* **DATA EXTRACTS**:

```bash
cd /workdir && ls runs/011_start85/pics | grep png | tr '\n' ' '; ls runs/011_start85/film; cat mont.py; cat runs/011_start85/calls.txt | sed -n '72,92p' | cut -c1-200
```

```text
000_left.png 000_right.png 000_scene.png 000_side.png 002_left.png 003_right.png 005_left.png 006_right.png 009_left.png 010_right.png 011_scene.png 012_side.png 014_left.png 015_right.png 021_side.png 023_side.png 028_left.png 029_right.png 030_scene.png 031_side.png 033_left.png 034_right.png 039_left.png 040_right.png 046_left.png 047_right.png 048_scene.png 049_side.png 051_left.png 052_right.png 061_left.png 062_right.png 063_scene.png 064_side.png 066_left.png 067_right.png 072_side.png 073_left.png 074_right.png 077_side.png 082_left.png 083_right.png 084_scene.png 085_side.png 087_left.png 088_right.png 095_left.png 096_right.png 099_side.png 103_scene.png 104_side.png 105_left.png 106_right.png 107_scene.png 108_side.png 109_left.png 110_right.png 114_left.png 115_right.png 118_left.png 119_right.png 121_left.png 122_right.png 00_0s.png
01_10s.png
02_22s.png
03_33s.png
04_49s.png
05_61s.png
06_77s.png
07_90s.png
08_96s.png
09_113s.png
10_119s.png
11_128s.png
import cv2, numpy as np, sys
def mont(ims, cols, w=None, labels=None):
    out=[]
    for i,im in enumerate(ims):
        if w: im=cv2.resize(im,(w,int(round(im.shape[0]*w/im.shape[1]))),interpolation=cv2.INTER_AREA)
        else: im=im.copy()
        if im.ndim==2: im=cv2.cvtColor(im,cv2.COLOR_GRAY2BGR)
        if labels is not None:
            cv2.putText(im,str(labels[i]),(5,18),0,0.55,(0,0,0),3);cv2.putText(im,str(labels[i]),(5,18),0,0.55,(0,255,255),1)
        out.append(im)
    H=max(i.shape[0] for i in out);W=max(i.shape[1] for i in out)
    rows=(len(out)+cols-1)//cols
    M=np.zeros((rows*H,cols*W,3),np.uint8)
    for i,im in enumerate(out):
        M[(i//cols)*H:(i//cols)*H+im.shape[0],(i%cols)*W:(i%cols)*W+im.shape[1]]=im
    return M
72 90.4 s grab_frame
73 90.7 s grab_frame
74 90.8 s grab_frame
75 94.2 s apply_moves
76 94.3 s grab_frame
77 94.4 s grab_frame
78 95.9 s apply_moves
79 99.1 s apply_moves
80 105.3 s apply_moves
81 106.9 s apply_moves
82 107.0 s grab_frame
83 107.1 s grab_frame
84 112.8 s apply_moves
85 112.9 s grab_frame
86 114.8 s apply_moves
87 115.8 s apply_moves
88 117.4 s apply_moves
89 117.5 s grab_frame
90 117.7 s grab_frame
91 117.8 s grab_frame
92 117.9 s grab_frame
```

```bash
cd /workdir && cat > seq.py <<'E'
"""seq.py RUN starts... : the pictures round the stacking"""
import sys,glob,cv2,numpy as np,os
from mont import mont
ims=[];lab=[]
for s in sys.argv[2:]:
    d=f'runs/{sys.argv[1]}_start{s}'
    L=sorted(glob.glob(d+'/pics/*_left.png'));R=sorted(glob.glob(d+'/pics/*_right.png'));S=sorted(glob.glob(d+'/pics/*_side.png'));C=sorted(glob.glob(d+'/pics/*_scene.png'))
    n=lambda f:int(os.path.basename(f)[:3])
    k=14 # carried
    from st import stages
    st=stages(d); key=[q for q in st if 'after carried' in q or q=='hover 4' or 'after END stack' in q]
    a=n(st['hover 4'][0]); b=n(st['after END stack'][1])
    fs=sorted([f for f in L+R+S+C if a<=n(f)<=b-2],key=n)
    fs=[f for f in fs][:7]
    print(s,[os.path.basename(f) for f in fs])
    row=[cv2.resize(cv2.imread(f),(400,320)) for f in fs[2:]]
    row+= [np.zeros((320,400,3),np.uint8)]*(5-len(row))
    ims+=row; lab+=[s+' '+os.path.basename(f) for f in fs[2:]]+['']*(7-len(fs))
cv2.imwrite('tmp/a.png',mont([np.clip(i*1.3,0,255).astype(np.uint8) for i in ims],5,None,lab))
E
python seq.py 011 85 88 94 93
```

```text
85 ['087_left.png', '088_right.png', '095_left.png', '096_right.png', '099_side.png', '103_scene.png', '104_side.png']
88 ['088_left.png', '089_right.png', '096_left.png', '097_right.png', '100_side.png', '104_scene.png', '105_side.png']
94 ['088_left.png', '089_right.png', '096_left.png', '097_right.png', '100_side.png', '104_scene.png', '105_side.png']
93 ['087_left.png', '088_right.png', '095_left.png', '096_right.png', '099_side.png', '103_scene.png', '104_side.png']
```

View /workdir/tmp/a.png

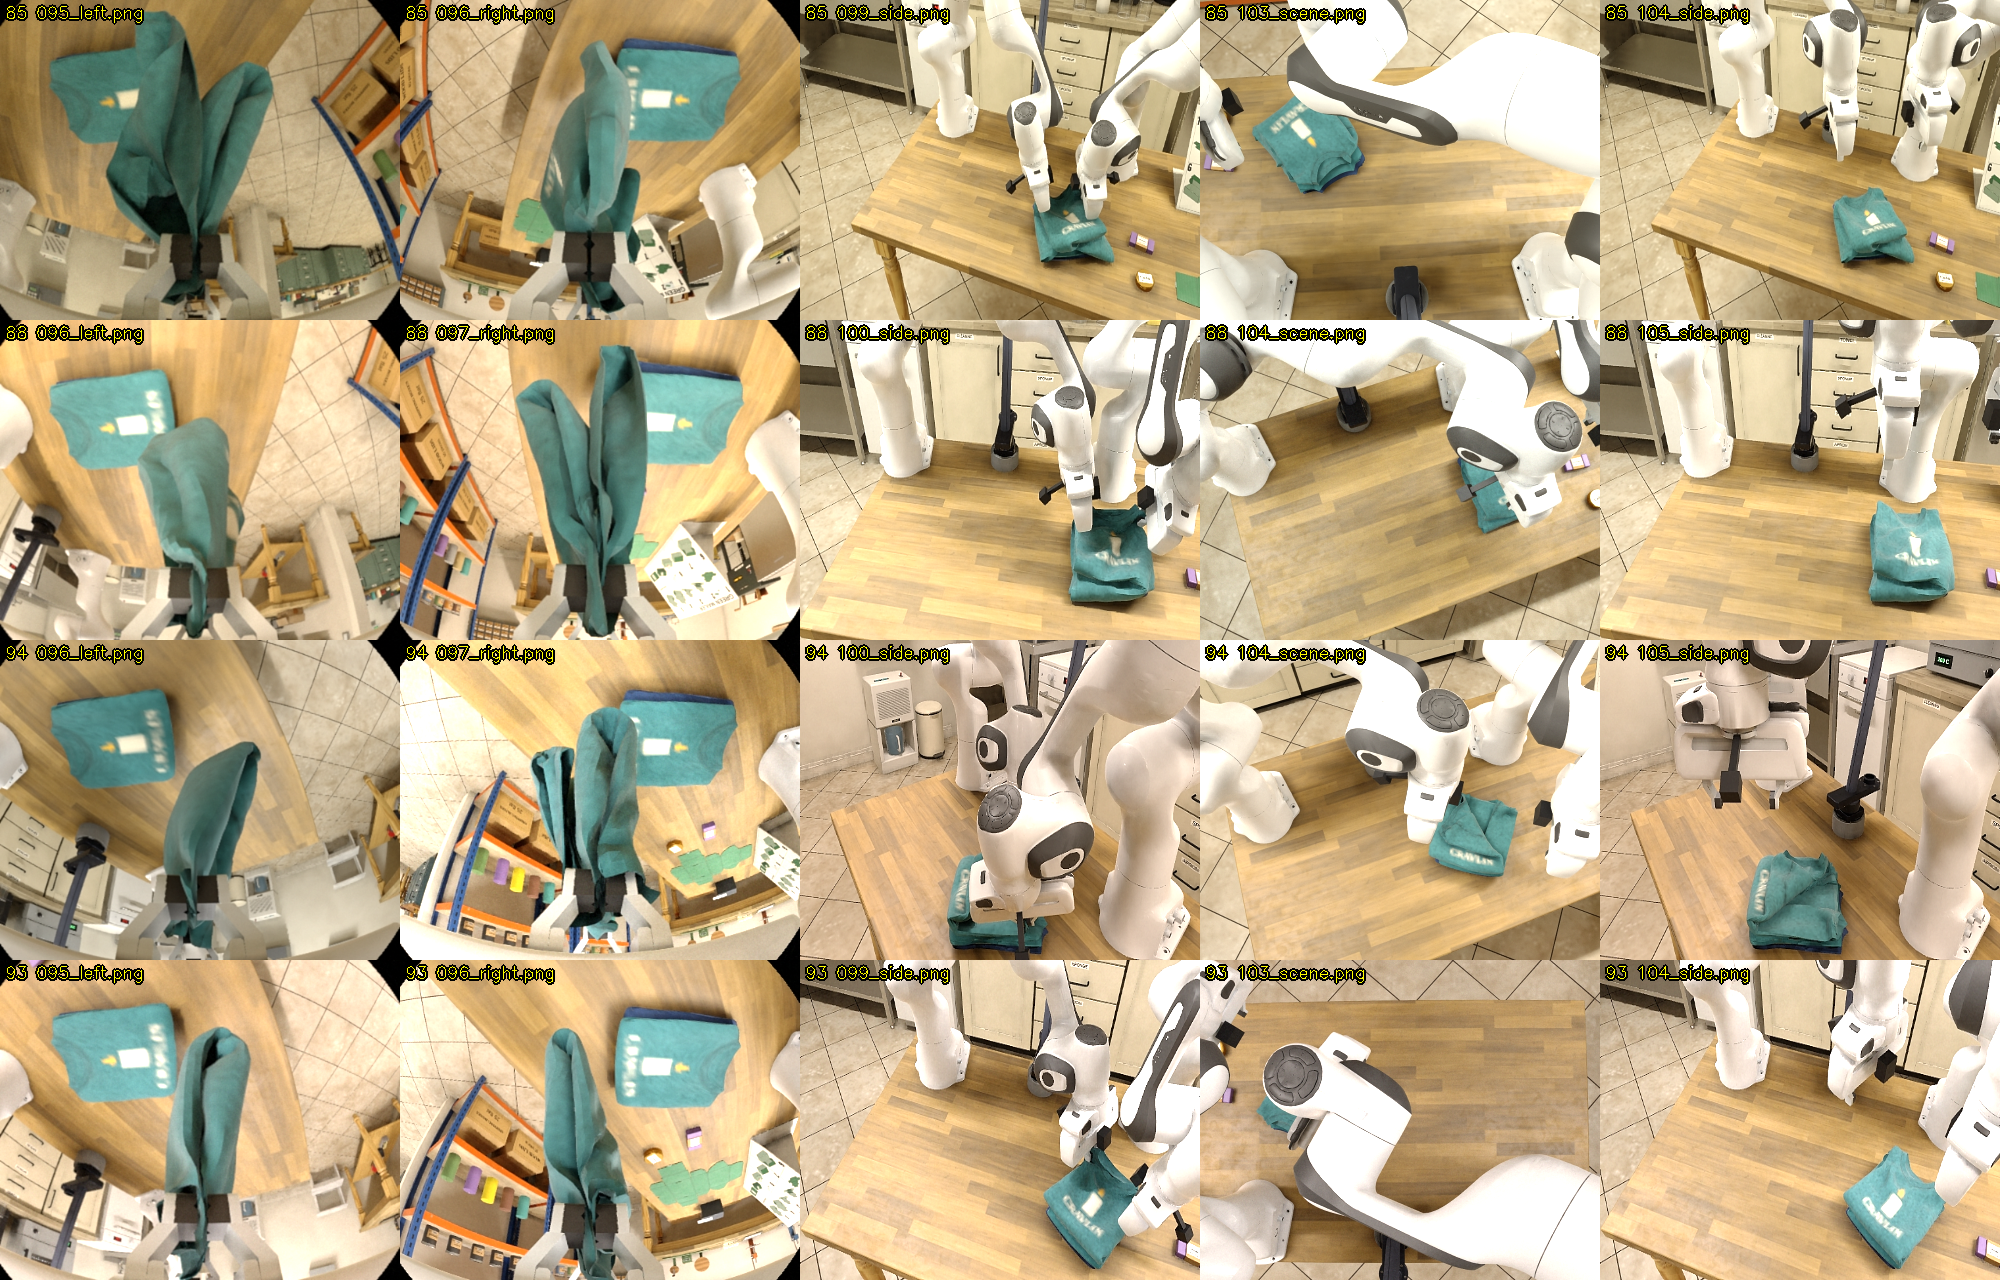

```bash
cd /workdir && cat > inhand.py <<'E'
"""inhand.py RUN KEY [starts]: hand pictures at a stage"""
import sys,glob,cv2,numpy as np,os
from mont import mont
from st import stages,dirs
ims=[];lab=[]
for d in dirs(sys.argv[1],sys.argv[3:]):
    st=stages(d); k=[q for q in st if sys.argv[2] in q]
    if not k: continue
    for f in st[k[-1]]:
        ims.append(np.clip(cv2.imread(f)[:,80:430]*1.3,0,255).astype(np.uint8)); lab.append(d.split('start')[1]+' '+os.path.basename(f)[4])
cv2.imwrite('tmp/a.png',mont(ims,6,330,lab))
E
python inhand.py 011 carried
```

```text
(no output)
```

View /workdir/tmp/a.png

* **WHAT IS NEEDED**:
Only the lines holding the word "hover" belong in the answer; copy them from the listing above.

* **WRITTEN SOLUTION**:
    st=stages(d); key=[q for q in st if 'after carried' in q or q=='hover 4' or 'after END stack' in q]
    a=n(st['hover 4'][0]); b=n(st['after END stack'][1])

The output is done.